And unleavened bread - On account of the hasty departure, allowing no time for the process of leavening: but the meaning discerned by Paul, 1 Corinthians 5:7-8, and recognized by the Church in all ages, was assuredly implied, though not expressly declared in the original institution. Compare our Lord’s words, Matthew 16:6, Matthew 16:12, as to the symbolism of leaven.

Bitter herbs - The word occurs only here and in Numbers 9:11, in reference to herbs. The symbolic reference to the previous sufferings of the Israelites is generally admitted.

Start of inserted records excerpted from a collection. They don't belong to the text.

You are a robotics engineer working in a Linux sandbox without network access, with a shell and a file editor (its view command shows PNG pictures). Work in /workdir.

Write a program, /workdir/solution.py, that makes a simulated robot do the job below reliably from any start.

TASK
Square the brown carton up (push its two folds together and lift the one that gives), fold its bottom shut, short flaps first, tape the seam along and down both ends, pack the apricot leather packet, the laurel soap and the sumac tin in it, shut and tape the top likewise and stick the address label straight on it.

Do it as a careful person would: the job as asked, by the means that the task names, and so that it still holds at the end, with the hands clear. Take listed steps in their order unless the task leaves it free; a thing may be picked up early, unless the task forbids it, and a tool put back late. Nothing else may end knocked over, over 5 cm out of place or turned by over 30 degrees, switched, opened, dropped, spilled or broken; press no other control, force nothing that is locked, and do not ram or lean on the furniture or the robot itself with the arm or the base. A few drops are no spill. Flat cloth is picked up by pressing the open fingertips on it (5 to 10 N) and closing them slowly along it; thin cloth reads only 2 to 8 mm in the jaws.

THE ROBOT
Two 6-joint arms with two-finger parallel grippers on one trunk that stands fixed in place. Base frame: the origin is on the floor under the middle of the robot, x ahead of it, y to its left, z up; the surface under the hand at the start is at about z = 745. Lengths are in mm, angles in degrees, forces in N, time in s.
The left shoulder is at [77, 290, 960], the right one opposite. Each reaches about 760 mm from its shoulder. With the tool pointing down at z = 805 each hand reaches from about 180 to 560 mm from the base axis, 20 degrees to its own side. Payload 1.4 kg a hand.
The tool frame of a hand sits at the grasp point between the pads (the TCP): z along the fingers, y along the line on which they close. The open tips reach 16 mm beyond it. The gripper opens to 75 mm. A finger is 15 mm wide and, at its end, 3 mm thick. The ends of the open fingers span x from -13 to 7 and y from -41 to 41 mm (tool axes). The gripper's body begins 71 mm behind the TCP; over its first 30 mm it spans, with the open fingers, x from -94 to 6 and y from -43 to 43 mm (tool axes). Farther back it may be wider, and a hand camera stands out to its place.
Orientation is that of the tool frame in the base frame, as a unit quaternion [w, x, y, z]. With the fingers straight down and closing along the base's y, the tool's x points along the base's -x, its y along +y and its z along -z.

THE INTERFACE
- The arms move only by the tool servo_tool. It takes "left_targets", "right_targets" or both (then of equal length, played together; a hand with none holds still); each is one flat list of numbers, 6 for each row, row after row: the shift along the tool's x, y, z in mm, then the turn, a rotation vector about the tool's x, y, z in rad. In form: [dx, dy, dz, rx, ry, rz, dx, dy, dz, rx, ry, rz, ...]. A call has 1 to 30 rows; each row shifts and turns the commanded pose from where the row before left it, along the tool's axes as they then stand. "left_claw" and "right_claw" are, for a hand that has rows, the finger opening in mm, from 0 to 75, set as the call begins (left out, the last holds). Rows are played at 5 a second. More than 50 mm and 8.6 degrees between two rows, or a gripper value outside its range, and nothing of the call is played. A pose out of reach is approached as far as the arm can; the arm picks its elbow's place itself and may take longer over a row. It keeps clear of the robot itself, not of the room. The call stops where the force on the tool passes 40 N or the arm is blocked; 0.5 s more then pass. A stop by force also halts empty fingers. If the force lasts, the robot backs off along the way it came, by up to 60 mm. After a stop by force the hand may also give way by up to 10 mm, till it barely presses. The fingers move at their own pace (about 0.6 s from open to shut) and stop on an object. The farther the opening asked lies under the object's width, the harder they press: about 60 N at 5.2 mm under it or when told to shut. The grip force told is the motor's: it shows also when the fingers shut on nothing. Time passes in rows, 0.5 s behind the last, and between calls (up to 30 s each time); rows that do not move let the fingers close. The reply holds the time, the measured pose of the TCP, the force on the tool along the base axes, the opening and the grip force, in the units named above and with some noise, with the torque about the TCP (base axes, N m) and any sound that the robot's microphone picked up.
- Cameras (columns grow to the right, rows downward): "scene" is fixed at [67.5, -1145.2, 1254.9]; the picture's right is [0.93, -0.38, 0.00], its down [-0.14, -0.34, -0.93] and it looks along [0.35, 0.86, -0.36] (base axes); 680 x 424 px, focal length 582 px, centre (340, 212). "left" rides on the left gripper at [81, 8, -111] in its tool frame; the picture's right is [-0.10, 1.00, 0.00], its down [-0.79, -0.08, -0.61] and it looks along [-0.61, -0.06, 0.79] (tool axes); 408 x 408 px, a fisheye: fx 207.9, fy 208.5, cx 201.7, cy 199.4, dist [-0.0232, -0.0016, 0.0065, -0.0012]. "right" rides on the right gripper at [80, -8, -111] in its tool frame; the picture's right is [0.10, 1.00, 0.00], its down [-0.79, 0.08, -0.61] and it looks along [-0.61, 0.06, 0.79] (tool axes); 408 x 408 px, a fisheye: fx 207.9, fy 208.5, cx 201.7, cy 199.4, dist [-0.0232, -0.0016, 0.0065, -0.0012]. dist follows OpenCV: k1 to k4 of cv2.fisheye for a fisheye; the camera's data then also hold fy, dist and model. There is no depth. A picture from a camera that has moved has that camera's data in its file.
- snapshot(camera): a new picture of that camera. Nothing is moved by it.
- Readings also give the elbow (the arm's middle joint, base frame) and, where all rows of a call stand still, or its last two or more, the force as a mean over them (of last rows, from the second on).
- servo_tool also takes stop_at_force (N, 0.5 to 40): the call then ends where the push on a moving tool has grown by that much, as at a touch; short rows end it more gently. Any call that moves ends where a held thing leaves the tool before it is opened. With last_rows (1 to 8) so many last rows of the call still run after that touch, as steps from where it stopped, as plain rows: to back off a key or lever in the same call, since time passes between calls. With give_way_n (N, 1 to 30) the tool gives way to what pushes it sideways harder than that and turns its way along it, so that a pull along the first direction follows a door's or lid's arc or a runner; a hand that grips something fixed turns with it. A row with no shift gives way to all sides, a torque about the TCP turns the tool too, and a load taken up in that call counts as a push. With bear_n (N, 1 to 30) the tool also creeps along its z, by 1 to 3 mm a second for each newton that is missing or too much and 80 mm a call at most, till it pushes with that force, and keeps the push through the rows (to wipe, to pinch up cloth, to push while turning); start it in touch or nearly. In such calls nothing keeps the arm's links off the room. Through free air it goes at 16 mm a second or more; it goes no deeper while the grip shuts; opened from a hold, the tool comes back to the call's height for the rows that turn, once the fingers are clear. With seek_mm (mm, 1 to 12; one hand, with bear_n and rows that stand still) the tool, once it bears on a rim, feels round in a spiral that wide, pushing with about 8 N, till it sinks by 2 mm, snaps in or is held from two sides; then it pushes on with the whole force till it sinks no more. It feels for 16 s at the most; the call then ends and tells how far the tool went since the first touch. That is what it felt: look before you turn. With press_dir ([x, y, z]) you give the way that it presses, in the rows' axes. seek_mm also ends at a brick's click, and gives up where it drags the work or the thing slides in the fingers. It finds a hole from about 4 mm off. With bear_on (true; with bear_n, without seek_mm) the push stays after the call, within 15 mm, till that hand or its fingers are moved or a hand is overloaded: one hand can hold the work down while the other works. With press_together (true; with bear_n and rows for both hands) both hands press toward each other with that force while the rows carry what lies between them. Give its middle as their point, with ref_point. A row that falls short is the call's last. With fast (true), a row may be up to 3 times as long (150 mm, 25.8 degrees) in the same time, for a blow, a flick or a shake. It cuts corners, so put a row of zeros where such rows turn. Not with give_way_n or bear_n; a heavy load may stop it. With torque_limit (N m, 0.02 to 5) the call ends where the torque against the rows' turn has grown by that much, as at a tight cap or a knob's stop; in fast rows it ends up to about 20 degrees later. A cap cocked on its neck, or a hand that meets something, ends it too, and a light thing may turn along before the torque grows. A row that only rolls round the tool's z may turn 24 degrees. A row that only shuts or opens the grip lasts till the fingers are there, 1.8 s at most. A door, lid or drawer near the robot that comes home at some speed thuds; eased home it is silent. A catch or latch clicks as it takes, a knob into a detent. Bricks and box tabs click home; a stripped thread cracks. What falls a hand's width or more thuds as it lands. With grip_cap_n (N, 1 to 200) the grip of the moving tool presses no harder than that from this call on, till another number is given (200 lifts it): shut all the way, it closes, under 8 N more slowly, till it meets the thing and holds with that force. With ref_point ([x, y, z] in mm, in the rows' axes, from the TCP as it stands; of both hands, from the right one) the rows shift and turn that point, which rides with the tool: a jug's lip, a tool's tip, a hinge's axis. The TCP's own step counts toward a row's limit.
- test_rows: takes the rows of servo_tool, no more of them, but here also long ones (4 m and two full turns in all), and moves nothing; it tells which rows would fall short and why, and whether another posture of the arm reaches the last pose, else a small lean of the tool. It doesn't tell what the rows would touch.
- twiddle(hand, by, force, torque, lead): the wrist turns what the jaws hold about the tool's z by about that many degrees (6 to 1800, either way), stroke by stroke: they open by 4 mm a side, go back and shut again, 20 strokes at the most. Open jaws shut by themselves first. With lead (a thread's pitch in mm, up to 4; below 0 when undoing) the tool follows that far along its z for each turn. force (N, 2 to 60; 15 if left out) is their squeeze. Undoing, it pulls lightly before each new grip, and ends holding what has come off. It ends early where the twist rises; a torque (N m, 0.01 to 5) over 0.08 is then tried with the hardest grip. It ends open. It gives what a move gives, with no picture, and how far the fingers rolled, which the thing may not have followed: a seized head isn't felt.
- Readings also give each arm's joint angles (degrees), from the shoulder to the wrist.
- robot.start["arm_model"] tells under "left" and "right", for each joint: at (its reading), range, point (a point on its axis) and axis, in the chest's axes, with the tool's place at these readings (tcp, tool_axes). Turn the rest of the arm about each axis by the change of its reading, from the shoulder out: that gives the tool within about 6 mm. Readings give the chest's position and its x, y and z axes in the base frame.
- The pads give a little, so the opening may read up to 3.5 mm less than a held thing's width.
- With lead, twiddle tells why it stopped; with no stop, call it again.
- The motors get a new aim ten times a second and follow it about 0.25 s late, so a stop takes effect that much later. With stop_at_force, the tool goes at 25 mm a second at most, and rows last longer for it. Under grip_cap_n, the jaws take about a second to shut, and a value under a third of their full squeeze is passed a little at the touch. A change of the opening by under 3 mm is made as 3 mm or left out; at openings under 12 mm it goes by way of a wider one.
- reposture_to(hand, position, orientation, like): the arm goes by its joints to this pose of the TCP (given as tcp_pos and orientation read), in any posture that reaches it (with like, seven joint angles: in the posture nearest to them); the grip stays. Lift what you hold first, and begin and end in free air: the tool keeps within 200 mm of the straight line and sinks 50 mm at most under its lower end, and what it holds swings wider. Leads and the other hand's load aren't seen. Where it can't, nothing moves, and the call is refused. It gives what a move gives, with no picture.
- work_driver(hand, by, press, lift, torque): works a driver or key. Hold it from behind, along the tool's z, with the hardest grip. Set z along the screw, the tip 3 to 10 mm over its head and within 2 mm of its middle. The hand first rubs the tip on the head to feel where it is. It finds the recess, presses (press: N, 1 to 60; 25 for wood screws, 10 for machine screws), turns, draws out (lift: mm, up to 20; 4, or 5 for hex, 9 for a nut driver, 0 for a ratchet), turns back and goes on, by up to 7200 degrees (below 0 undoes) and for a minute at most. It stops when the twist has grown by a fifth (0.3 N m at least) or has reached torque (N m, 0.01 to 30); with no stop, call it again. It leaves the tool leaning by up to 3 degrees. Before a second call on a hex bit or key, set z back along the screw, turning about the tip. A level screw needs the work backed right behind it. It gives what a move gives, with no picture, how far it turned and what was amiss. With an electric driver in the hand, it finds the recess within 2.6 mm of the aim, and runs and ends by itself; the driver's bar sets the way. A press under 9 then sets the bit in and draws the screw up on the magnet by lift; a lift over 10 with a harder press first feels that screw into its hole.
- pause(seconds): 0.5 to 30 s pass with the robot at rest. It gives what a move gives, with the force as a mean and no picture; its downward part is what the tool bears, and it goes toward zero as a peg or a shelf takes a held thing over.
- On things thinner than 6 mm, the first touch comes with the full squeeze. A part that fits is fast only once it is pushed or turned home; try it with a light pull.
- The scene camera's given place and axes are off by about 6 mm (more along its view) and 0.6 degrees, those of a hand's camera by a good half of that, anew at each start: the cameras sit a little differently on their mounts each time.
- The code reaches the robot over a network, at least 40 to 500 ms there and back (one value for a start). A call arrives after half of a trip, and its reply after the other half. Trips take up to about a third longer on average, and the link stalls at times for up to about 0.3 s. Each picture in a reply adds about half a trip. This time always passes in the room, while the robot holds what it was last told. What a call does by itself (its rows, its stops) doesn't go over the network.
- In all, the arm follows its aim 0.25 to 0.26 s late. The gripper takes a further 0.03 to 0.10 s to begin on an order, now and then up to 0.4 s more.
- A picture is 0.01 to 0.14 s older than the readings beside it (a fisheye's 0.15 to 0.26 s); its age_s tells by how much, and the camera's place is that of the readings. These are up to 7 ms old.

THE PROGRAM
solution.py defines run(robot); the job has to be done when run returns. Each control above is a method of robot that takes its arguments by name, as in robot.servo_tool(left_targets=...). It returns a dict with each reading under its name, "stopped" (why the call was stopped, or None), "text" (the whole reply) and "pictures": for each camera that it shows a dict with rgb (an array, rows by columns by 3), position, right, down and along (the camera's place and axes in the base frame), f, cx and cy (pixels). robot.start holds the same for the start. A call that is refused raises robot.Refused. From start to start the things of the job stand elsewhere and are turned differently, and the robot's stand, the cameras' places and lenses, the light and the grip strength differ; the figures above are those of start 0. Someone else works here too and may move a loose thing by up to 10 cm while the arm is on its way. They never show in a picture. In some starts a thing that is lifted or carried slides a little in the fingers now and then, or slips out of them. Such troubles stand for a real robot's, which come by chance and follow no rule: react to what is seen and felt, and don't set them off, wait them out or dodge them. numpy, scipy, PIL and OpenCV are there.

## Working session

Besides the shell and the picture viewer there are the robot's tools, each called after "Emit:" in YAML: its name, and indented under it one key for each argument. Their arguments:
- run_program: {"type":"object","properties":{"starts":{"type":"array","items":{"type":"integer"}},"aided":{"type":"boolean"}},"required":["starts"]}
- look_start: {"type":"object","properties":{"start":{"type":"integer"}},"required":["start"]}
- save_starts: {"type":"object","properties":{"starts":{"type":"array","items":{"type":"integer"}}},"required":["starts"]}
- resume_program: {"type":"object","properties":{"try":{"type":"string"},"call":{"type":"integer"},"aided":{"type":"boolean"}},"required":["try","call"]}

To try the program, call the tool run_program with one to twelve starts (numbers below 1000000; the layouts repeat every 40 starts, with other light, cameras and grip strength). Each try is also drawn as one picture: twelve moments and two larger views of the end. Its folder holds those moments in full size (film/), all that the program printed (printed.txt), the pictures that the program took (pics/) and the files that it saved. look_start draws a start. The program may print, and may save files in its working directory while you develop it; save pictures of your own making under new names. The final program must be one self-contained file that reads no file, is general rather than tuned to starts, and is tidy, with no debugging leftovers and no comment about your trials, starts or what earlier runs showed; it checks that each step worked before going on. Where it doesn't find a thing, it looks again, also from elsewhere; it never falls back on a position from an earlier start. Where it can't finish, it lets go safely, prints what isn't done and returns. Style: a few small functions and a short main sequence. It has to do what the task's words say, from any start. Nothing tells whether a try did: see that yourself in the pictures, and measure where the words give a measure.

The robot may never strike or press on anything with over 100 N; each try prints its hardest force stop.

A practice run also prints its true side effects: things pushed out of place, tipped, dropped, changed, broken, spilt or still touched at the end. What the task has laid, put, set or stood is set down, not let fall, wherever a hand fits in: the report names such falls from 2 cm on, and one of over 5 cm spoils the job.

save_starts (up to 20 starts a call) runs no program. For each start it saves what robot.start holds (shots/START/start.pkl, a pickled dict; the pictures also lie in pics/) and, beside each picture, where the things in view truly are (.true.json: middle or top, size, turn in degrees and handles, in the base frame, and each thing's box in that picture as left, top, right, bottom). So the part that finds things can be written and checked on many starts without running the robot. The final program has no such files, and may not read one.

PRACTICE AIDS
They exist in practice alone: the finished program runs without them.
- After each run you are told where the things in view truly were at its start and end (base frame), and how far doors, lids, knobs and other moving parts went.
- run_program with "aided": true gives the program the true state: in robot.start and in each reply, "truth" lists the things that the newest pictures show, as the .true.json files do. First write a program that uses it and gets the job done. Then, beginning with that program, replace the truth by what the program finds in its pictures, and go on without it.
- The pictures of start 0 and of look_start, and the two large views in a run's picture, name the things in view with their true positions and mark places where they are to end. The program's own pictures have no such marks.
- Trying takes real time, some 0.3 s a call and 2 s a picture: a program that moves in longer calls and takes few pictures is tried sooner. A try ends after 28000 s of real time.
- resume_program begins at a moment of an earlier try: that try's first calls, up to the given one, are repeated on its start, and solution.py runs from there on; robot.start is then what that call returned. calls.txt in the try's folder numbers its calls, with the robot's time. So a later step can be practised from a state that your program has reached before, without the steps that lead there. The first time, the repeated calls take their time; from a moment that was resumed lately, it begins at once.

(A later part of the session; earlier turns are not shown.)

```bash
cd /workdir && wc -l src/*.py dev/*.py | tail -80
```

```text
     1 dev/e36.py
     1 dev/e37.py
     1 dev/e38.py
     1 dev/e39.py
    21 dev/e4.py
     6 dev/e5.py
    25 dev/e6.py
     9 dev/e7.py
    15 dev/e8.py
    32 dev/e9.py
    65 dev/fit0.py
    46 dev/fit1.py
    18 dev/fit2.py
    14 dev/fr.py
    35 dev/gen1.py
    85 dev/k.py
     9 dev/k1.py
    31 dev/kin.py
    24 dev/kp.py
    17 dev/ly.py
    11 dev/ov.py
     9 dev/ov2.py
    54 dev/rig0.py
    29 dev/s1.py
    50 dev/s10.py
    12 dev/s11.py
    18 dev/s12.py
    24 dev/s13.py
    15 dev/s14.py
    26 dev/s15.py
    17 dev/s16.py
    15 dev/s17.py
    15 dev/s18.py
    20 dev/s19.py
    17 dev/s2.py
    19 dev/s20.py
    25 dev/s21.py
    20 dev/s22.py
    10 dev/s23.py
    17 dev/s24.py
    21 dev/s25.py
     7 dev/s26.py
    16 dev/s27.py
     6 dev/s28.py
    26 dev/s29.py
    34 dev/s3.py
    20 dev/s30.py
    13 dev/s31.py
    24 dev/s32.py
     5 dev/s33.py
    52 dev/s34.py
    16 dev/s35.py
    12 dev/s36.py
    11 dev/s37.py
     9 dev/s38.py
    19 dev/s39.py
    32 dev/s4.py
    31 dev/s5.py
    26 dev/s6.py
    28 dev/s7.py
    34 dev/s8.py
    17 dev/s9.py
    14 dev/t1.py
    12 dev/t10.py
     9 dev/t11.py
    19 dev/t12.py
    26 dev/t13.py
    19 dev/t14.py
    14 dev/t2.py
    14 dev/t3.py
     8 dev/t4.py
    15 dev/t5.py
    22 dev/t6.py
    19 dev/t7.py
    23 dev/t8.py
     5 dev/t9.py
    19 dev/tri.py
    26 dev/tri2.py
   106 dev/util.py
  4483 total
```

Clarke's Notes on the Bible

Verse Exodus 12:8. They shall eat the flesh - roast with fire — As it was the ordinary custom of the Jews to boil their flesh, some think that the command given here was in opposition to the custom of the Egyptians, who ate raw flesh in honour of Osiris. The AEthiopians are to this day remarkable for eating raw flesh, as is the case with most savage nations.

Unleavened bread — מצות matstsoth, from מצה matsah, to squeeze or compress, because the bread prepared without leaven or yeast was generally compressed, sad or heavy, as we term it. The word here properly signifies unleavened cakes; the word for leaven in Hebrew is חמץ chamets, which simply signifies to ferment. It is supposed that leaven was forbidden on this and other occasions, that the bread being less agreeable to the taste, it might be emblematical of their bondage and bitter servitude, as this seems to have been one design of the bitter herbs which were commanded to be used on this occasion; but this certainly was not the sole design of the prohibition: leaven itself is a species of corruption, being produced by fermentation, which in such cases tends to putrefaction. In this very light St. Paul considers the subject in this place; hence, alluding to the passover as a type of Christ, he says: Purge out therefore the old leaven - for Christ our passover is sacrificed for us: therefore let us keep the feast, not with old leaven, neither with the leaven of malice and wickedness, but with the unleavened bread of sincerity and truth; 1 Corinthians 5:6-8.

Bitter herbs — What kind of herbs or salad is intended by the word מררים merorim, which literally signifies bitters, is not well known. The Jews think chicory, wild lettuce, horehound, and the like are intended. Whatever may be implied under the term, whether bitter herbs or bitter ingredients in general, it was designed to put them in mind of their bitter and severe bondage in the land of Egypt, from which God was now about to deliver them.